In the background, there’s the steadily declining percentage of school-age children among Boston’s population as parents seek other options.
Next steps for Long Island. A week ago Tuesday, Wu and her team lit out for Long Island, taking a 10-minute ferry ride to what was once home to many of the city’s addiction and recovery offerings. The bridge to Long Island abruptly came down under Mayor Marty Walsh, who cited its dilapidated structure. But the city has been locked in a legal battle ever since with neighboring Quincy, whose residents have resisted rebuilding the bridge that starts on Quincy land.

In a press conference after her team’s return to the mainland, Wu said the amount of space that remains available on Long Island – 400,000 gross square feet of buildings – widened the eyes of her housing chief, Sheila Dillon. “There is a very powerful potential for recovery, and for those who need access to services to continue that legacy on the island,” Wu, who pushed for a focus on ferry service during the campaign, told reporters. There isn’t yet a timeline for when an island facility could be back up and running, as city officials focus on creating temporary housing to deal with the addiction and homelessness crisis at Massachusetts Avenue and Melnea Cass Boulevard.

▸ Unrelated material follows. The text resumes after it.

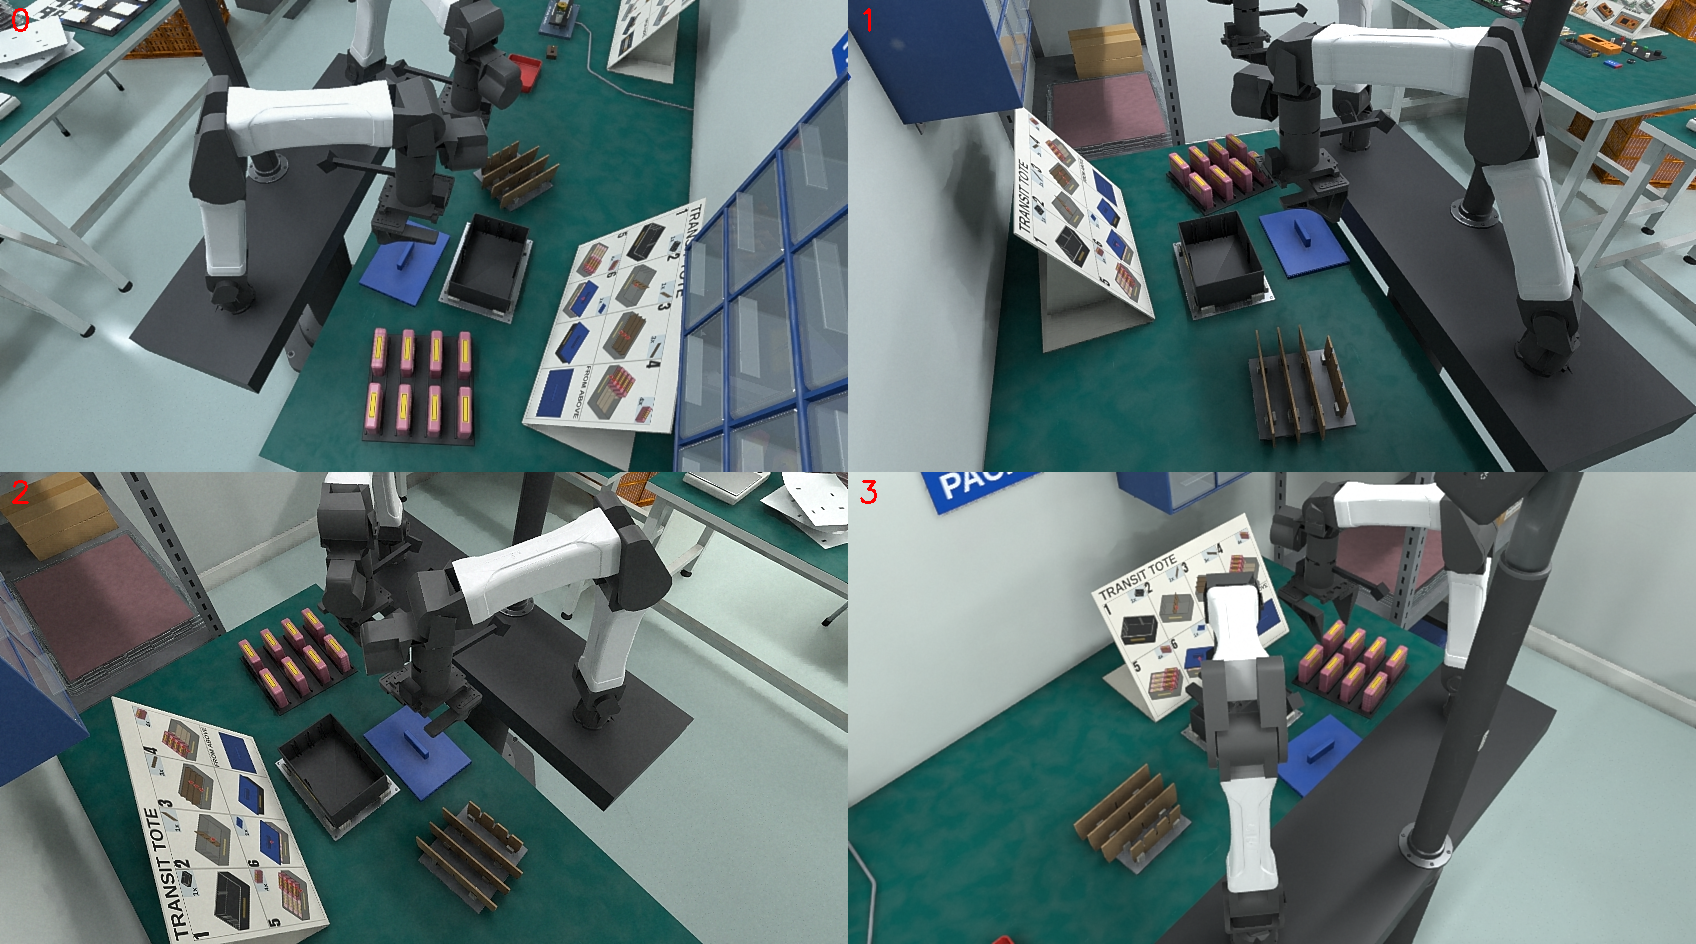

The end of the Boston Planning and Development Agency. Mayoral candidates often run against the city’s planning and development agency, including Marty Walsh and, when he ran against Mayor Menino in 2009, City Councillor At-Large Michael Flaherty. Under Walsh, the agency underwent a rebrand while still technically carrying the name Boston Redevelopment Authority. Wu has been adamant about abolishing the agency and hiring a chief of planning, who will be tasked with streamlining the whole process and making it more transparent. The development pipeline is expected to continue as the abolishing slowly gets underway.

Speculation about the future of development in Boston, and about who will be one of the key figures behind it, is a focus of the city’s real estate industry. “It’s like waiting for a pope to be chosen,” one insider recently told the Boston Business Journal.